Ô Culpabilité, quand tu nous tiens !

Publié le 13 septembre 2010 - par

Ce pasteur n’a pas choisi la bonne méthode de contestation. Pour le moins, il est maladroit, disons assez typiquement américain.

Les boute-feux islamistes s’amusent à nous regarder, empêtrés, le clouer au pilori. Tant mieux pour eux. Nous leur donnons de la matière, ils auraient tort de s’en priver.

Mais il convient de ne pas oublier que c’est bel et bien au nom de ce Livre “sacré” qu’on brûle des gens, qu’on empale ou ampute à vif des êtres humains, qu’on lapide des femmes et des homosexuels, qu’on marie de force des enfants, qu’on excise, qu’on bannit, qu’on séquestre, qu’on condamne à distance, qu’on impose le voile, la bouffe, la prière, le jeûne et vingt autres contraintes.

C’est en référence constante à ce Livre qu’avance dans nos sociétés une hydre déguisée en culture innocente et candide, un flot de mensonge et de dissimulation, un brouillard délétère au sein duquel, doués d’une conscience, d’une mémoire et d’une capacité de juger, nous respirons de plus en plus difficilement.

Bref, il convient de répéter, inlassablement, qu’ici l’on prétend soumettre au nom du Livre, avec, je le sais, une sorte d’obscure jouissance, un goût de la domination, une envie de revanche et d’écrasement que les animaux eux-mêmes ne connaissent pas.
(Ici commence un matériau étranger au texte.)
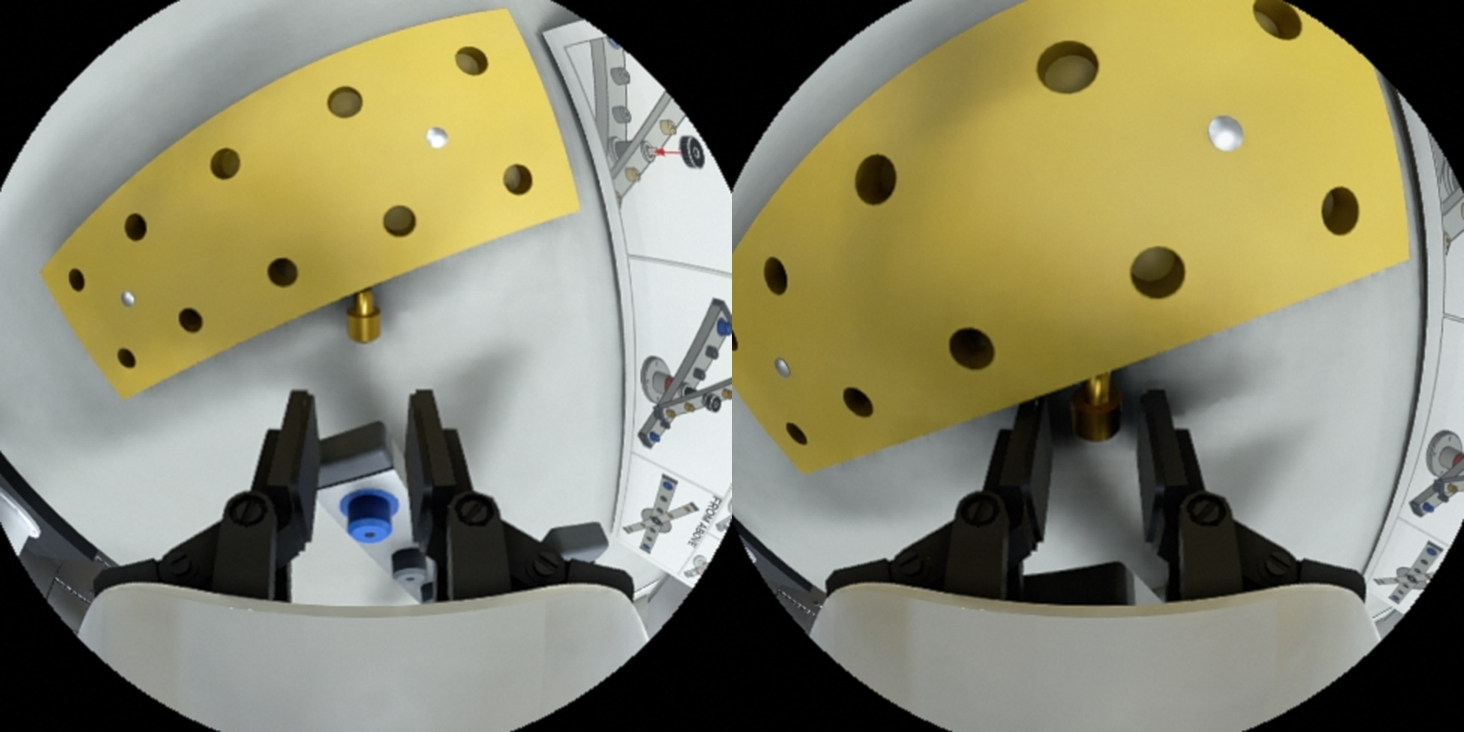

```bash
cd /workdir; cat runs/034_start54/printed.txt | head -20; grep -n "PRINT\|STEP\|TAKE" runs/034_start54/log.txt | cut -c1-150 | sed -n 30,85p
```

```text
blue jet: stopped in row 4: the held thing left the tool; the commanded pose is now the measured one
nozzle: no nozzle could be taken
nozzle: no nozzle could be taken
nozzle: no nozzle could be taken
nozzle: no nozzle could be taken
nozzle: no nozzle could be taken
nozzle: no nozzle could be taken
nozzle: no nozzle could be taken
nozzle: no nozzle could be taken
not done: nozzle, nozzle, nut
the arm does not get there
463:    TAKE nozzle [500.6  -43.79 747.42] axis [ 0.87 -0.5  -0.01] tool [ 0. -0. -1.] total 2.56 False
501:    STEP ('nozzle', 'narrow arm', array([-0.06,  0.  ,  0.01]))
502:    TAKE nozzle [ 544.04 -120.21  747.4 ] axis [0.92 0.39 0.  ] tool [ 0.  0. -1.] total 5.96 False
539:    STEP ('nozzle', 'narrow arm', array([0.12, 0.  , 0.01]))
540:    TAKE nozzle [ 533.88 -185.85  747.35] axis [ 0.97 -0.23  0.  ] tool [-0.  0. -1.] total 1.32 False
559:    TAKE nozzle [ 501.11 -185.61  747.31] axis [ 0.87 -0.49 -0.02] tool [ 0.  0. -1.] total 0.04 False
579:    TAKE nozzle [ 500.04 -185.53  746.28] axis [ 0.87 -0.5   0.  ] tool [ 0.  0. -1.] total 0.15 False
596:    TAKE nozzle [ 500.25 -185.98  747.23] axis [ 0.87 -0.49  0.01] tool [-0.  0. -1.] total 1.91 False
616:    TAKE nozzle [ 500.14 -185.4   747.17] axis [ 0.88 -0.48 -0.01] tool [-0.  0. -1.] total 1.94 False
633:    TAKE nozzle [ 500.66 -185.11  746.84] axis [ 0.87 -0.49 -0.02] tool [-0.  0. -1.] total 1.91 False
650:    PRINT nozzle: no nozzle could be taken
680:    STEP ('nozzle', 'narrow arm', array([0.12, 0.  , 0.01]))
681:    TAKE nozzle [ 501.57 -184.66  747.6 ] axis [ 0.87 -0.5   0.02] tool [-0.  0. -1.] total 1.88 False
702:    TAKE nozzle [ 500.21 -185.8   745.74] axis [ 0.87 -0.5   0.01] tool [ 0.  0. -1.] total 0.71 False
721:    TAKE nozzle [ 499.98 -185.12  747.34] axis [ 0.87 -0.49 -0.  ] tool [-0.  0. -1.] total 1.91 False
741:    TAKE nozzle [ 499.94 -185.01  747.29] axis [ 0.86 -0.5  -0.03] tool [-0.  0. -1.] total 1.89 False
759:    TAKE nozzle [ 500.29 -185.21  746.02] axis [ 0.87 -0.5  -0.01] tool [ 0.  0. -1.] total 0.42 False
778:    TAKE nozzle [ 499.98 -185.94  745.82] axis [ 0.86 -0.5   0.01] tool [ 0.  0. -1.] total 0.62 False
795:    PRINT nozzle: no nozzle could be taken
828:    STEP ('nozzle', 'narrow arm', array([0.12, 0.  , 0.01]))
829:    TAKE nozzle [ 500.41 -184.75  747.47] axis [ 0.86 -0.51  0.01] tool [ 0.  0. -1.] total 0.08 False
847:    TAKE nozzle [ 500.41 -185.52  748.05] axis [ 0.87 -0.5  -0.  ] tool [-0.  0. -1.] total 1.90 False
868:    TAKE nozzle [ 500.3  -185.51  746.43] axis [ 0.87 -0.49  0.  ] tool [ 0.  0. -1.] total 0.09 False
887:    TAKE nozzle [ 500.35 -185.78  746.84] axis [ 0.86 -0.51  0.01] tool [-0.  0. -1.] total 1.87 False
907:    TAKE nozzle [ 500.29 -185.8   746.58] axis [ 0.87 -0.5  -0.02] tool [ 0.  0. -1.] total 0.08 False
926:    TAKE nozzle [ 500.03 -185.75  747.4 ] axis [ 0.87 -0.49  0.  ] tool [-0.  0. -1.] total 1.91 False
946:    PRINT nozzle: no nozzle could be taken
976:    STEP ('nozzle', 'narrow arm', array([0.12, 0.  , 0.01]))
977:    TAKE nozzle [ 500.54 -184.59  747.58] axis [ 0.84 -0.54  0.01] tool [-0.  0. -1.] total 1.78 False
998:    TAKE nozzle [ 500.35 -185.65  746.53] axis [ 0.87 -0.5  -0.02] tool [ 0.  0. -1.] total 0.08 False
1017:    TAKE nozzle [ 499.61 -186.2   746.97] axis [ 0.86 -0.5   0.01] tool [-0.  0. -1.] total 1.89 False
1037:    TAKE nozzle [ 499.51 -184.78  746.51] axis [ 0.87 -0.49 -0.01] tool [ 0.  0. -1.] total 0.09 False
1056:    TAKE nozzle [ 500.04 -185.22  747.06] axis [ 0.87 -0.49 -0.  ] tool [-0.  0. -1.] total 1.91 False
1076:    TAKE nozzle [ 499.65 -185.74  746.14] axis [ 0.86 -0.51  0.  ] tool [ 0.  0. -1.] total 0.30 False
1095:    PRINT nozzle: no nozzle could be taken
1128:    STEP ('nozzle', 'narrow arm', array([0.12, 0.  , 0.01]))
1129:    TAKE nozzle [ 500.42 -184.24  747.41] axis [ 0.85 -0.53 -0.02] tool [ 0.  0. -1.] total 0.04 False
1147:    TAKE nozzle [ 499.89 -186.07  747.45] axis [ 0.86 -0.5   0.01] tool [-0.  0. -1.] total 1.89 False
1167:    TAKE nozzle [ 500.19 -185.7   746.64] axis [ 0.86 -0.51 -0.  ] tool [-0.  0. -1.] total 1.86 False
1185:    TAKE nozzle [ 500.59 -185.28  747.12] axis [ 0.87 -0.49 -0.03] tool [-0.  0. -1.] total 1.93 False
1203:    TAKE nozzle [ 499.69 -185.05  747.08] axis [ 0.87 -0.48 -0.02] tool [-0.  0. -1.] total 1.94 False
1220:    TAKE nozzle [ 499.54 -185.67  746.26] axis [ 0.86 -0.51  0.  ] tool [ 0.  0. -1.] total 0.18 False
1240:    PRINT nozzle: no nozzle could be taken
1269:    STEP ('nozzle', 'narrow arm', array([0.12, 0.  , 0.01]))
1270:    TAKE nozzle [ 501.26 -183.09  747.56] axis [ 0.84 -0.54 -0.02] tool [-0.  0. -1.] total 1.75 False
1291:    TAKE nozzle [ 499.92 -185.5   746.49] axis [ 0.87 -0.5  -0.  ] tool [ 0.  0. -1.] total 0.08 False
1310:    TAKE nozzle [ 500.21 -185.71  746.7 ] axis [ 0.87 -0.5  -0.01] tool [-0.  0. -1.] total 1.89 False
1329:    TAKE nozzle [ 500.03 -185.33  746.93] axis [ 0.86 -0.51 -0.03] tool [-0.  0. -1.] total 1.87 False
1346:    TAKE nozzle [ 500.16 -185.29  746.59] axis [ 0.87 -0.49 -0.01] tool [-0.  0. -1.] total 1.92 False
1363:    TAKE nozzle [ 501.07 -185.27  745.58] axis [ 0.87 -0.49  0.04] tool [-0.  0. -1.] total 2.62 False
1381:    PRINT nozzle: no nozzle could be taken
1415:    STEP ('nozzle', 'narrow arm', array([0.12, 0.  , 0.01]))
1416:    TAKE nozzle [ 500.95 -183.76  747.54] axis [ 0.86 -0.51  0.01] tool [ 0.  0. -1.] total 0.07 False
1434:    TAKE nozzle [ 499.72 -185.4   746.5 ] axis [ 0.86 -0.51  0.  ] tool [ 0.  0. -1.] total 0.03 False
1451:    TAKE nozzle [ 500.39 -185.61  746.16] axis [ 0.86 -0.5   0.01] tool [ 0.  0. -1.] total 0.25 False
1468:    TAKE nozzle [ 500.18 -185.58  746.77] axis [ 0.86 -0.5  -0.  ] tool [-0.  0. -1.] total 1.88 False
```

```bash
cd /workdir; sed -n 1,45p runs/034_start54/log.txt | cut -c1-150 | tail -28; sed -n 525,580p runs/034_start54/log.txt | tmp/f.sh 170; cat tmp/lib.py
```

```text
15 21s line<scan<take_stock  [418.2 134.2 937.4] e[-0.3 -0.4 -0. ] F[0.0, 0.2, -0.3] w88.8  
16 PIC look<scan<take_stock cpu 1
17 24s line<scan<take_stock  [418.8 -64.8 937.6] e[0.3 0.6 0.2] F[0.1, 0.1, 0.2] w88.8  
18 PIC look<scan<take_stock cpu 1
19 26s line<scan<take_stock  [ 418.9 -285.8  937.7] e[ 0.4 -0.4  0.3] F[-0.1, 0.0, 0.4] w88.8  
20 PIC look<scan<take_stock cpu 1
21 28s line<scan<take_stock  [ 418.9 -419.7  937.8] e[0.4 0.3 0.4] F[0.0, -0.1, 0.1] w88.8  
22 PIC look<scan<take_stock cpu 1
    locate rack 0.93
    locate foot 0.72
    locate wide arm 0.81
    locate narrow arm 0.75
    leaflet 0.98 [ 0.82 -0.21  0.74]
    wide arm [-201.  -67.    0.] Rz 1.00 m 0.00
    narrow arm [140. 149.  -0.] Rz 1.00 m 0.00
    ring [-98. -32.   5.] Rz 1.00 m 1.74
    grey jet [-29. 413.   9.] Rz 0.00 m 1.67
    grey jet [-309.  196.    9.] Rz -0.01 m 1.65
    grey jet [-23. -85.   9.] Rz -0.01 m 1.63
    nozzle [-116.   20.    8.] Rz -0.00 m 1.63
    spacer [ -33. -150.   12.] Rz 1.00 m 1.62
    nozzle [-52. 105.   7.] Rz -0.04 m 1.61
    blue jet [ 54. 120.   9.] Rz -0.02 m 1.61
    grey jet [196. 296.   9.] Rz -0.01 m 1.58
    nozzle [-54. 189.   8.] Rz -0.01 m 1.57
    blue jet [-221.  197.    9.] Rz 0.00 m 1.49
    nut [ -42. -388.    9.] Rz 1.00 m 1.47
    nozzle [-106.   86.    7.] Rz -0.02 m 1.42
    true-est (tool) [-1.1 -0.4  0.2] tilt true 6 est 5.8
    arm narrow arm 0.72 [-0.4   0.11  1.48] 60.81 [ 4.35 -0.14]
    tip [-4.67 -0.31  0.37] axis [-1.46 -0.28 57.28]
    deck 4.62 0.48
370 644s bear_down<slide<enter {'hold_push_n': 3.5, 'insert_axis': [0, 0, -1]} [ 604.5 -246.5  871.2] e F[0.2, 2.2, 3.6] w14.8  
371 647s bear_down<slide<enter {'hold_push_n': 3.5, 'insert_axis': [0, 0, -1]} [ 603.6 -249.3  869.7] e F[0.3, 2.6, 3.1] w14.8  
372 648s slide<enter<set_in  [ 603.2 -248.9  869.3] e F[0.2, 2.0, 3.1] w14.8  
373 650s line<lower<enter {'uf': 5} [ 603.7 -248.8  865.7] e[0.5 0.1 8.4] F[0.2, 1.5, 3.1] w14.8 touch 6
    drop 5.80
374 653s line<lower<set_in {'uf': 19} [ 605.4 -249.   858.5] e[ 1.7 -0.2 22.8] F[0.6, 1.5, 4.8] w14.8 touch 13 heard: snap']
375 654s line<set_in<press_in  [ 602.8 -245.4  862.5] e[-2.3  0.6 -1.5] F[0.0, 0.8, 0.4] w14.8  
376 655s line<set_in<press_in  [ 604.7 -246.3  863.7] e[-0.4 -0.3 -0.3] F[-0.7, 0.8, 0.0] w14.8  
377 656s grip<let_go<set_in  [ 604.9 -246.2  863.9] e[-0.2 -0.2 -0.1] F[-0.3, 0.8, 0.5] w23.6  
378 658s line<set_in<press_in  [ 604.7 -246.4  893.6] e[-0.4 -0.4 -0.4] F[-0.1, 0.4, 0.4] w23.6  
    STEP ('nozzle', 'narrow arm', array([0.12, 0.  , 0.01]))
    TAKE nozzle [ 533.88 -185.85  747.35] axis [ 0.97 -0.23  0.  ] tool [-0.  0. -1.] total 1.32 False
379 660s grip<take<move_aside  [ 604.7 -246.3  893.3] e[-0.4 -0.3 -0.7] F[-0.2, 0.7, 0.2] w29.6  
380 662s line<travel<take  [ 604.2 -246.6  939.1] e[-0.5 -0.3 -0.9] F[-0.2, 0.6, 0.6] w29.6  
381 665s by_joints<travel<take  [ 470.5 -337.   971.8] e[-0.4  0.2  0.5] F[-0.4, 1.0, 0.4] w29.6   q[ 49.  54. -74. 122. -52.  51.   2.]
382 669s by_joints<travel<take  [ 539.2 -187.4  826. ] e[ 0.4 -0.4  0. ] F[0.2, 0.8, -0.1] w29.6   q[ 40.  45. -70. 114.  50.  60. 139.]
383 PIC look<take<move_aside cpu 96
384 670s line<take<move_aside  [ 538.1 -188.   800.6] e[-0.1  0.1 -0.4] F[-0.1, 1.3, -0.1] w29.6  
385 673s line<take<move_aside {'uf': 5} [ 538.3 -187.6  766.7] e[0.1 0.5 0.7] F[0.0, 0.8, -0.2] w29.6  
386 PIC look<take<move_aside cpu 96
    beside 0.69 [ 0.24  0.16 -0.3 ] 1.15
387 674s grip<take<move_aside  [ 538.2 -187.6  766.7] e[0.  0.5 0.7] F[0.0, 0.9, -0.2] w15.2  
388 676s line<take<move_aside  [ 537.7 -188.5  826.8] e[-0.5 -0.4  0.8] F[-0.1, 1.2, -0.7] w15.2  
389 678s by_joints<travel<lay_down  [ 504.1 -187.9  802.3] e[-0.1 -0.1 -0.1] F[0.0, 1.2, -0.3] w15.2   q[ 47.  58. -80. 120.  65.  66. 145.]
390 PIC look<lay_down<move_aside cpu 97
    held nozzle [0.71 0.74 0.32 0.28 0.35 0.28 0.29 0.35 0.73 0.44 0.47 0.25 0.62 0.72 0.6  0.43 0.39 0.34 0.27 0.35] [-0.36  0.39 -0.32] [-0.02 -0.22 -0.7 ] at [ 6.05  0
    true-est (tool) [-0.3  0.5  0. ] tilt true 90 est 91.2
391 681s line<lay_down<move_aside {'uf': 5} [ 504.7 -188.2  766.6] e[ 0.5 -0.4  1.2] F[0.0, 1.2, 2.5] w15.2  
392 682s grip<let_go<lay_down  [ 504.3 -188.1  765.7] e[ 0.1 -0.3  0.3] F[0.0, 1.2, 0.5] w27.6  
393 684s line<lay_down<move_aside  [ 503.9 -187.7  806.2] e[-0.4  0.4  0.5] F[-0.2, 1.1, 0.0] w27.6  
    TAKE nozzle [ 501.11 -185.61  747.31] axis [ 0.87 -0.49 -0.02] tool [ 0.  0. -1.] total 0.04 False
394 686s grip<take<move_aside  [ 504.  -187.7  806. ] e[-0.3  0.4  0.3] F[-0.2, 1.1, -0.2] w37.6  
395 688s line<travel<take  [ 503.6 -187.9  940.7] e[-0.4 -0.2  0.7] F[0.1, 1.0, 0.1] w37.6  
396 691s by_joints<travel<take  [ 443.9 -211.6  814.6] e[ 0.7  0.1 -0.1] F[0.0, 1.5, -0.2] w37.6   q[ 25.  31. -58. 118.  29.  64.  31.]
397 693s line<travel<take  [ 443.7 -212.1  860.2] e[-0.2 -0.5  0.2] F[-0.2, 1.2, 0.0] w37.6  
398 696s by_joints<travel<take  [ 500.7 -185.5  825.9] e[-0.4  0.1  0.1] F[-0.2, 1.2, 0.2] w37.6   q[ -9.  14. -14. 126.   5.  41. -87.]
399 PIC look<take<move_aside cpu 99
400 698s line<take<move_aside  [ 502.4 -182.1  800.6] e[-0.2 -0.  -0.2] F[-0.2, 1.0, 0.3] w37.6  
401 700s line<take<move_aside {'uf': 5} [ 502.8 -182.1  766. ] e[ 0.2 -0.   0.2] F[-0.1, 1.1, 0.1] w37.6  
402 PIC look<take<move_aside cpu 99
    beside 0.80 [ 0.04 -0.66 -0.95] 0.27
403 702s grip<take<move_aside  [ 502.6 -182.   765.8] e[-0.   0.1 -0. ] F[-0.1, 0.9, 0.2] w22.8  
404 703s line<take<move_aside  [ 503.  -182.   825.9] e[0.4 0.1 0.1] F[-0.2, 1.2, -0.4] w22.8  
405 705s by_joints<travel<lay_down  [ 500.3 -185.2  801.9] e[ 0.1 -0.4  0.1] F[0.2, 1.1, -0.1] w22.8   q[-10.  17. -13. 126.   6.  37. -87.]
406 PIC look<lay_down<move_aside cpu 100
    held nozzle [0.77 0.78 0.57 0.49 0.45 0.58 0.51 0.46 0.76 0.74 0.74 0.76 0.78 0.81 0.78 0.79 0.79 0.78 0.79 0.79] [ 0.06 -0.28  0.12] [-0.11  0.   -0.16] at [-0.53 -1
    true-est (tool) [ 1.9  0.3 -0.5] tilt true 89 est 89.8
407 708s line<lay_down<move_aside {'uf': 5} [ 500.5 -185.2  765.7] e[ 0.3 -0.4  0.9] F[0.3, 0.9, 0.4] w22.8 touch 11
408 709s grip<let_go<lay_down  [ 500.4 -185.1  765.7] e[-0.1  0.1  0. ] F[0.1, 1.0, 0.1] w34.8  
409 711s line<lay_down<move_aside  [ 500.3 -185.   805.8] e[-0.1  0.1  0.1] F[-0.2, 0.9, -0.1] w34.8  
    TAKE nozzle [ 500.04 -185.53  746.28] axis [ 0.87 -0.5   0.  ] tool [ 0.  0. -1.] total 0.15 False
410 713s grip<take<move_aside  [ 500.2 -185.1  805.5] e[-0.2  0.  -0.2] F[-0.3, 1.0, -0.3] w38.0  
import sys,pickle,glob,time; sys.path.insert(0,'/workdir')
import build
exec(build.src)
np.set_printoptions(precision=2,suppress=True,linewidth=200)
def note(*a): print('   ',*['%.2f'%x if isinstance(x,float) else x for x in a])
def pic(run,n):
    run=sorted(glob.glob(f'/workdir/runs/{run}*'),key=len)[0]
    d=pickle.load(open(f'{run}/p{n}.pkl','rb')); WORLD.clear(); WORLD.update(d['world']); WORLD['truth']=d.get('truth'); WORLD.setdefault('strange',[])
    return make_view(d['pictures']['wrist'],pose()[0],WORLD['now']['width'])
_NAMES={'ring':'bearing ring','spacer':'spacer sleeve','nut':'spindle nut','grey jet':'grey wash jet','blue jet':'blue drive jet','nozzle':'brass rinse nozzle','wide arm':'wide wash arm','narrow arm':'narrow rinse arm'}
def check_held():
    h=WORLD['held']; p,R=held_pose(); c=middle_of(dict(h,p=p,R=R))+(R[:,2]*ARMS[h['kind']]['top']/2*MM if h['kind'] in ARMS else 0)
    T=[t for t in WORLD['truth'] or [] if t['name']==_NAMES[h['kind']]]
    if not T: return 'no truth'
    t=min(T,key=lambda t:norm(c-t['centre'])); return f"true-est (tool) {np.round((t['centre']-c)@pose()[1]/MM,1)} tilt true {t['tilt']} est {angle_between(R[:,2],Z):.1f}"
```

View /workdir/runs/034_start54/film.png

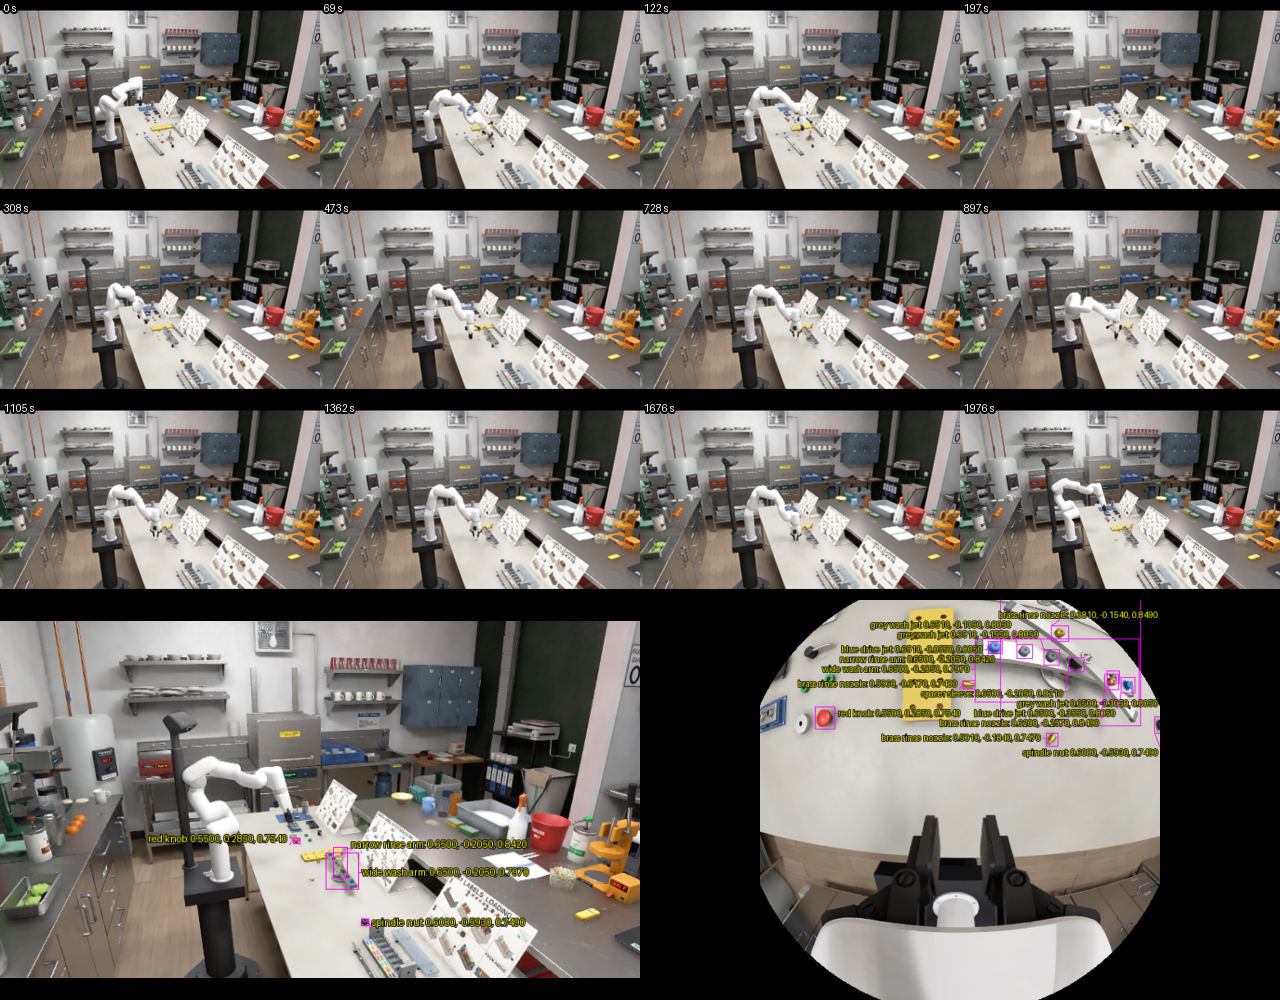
Face à ce bloc idéologique sans visage qui ne connaît ni la critique ni le débat, nous sommes en train de perdre notre droit à penser librement, à réagir librement, à vivre librement. Nous avons peur, ensemble.

Nous sommes collectivement lâches, infiniment lâches. Et la volaille qui nous gouverne, caqueteuse, poussée comme un troupeau d’oies par une presse borgne et malentendante, nous encourage chaque jour à l’être davantage.

Des temps opaques nous sont promis sous le ciel supposé bleu des grandes fraternités humaines. Nous sommes sous la chape et désirons que quelqu’un daigne soulever ce béton qui nous asphyxie peu à peu. En France, des gens élus pour faire respecter les principes de la République ont encore la capacité d’accomplir ce geste. On les sent depuis peu disposés à mettre un peu d’ordre dans le foutoir social. C’est encore bien timide, comme concédé du bout des Lois. On les y encourage. L’urgence est là, pressante.